Быть может, встреча эта и не прошла даром: в конце концов несокрушимый Гофман, искренне убежденный в своей правоте (правильней было бы сказать, в правоте древних учителей!), был поколеблен. Но это случилось через несколько лет, хотя вполне вероятно, что как раз опыты, которые он лично наблюдал у себя, в Алторфе, и сыграли в этом главную роль.

Гарвей уехал из. Алторфа в тягостном состоянии духа. Вообще все эти встречи со светилами медицины, врагами его учения, приносили ему мало радости. Огорчало не только то, что открытие все еще не завоевало признания, но и то, что великая косность и упрямое невежество пышным цветом цвели среди людей медицинской науки. В эту свою поездку он особенно ясно увидел, в какие крепкие оковы закованы анатомия и физиология и как трудно расковать эти цепи, добровольно надетые на себя учеными вождями медицины.

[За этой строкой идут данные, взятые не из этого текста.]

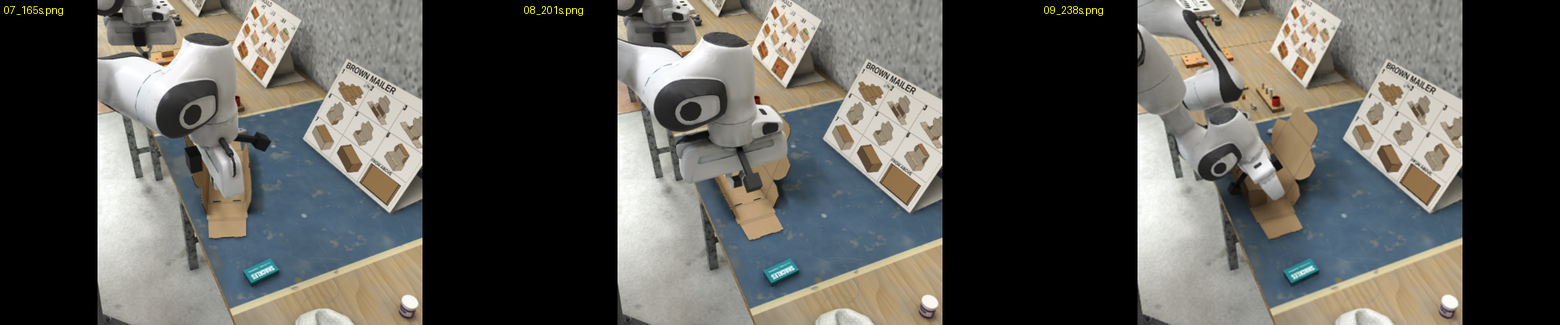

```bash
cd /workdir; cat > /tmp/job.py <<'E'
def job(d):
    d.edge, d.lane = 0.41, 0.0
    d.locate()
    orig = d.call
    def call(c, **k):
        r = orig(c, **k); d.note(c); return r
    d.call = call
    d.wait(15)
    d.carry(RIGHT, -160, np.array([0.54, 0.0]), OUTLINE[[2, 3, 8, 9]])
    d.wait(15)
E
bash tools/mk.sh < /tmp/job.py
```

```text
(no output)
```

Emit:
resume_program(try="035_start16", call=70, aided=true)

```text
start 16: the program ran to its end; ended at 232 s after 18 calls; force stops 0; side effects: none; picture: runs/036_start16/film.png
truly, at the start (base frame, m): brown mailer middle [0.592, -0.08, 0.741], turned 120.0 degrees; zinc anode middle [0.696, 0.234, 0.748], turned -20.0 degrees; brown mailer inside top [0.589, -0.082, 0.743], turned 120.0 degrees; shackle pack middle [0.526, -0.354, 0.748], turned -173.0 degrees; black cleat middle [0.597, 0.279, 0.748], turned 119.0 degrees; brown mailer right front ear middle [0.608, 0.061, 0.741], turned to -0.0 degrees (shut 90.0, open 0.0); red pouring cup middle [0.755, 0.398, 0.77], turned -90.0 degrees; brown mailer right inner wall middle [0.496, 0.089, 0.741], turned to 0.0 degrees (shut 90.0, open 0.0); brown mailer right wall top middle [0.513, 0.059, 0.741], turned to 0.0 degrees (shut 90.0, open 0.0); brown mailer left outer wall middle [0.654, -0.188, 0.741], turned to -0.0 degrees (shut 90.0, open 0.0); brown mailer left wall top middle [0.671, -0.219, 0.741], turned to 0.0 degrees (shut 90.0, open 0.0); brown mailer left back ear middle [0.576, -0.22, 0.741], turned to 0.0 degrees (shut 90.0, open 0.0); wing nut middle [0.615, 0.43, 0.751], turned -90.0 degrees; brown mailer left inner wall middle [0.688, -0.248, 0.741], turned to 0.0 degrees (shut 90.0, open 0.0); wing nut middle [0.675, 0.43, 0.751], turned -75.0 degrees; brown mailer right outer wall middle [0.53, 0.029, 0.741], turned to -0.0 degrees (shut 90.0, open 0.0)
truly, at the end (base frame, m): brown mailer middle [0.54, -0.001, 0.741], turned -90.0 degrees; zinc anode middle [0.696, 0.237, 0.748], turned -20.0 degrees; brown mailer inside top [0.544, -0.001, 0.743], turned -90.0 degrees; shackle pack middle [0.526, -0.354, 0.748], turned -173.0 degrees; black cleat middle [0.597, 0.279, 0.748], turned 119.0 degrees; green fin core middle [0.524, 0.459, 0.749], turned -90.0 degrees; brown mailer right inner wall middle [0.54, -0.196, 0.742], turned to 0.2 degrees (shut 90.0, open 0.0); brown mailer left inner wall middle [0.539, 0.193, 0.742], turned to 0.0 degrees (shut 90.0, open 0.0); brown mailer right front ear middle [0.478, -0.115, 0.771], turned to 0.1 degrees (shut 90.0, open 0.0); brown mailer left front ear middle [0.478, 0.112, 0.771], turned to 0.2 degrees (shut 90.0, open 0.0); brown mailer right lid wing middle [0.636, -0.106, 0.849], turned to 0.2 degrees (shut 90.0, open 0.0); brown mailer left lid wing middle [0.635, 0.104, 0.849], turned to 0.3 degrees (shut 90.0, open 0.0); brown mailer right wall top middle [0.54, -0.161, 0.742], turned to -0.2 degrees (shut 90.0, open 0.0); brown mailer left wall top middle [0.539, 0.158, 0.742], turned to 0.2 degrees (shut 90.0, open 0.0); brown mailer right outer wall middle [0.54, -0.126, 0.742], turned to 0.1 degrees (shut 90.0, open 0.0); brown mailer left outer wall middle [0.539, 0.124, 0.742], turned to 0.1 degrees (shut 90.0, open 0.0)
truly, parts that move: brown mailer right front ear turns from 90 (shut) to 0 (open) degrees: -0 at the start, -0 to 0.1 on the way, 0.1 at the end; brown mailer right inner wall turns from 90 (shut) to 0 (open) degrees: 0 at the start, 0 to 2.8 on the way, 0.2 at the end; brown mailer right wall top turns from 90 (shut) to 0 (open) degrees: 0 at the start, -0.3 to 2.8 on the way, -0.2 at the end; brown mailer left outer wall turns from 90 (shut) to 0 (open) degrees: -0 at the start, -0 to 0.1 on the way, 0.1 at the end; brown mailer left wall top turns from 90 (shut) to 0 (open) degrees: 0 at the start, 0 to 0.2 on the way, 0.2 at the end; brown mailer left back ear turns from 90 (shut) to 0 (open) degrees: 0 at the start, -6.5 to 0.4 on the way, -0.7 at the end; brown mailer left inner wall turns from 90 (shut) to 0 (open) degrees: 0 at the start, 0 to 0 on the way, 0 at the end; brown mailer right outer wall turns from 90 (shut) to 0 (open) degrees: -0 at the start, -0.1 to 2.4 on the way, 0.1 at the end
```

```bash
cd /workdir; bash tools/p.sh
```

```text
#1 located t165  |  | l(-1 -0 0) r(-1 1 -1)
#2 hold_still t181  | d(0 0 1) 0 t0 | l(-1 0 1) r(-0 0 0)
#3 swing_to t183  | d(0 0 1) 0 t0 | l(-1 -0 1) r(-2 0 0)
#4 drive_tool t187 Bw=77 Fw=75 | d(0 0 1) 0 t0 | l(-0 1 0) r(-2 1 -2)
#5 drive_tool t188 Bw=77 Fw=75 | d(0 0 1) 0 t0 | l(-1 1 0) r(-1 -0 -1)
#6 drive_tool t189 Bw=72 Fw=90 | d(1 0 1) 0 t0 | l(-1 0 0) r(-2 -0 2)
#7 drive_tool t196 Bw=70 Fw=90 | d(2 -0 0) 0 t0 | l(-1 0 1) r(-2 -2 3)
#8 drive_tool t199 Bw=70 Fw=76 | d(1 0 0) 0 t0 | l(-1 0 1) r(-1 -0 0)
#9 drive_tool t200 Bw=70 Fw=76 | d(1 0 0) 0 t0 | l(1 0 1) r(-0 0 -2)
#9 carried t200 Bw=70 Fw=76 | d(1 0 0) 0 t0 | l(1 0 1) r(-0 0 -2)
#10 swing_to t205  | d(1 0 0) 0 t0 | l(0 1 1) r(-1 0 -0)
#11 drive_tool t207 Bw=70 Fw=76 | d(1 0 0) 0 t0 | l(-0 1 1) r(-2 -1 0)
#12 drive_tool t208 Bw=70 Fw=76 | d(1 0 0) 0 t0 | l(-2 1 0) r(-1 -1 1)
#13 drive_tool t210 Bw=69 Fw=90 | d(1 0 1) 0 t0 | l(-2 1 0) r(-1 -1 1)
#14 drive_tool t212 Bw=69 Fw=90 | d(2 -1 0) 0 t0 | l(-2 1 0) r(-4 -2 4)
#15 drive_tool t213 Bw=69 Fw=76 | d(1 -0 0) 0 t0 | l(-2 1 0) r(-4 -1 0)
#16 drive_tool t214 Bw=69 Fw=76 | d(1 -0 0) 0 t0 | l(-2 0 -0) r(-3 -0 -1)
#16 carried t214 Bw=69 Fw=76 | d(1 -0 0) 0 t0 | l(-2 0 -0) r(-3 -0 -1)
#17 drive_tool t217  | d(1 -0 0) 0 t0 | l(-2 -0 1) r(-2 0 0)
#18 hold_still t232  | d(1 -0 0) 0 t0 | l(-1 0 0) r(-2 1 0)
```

В таком настроении вернулся Гарвей в Англию.

И вскоре после возвращения столкнулся с еще большими огорчениями, не имеющими, правда, прямого отношения к медицинской науке, но касающимися его родной страны, всей Англии, английского народа.

Затронули эти события и лично Гарвея. Ему они стоили нескольких лет изгнания, почти утраченной возможности заниматься в нормальных условиях наукой и потери драгоценных записей и материалов - труда целой жизни.

В Англии началась буржуазная революция.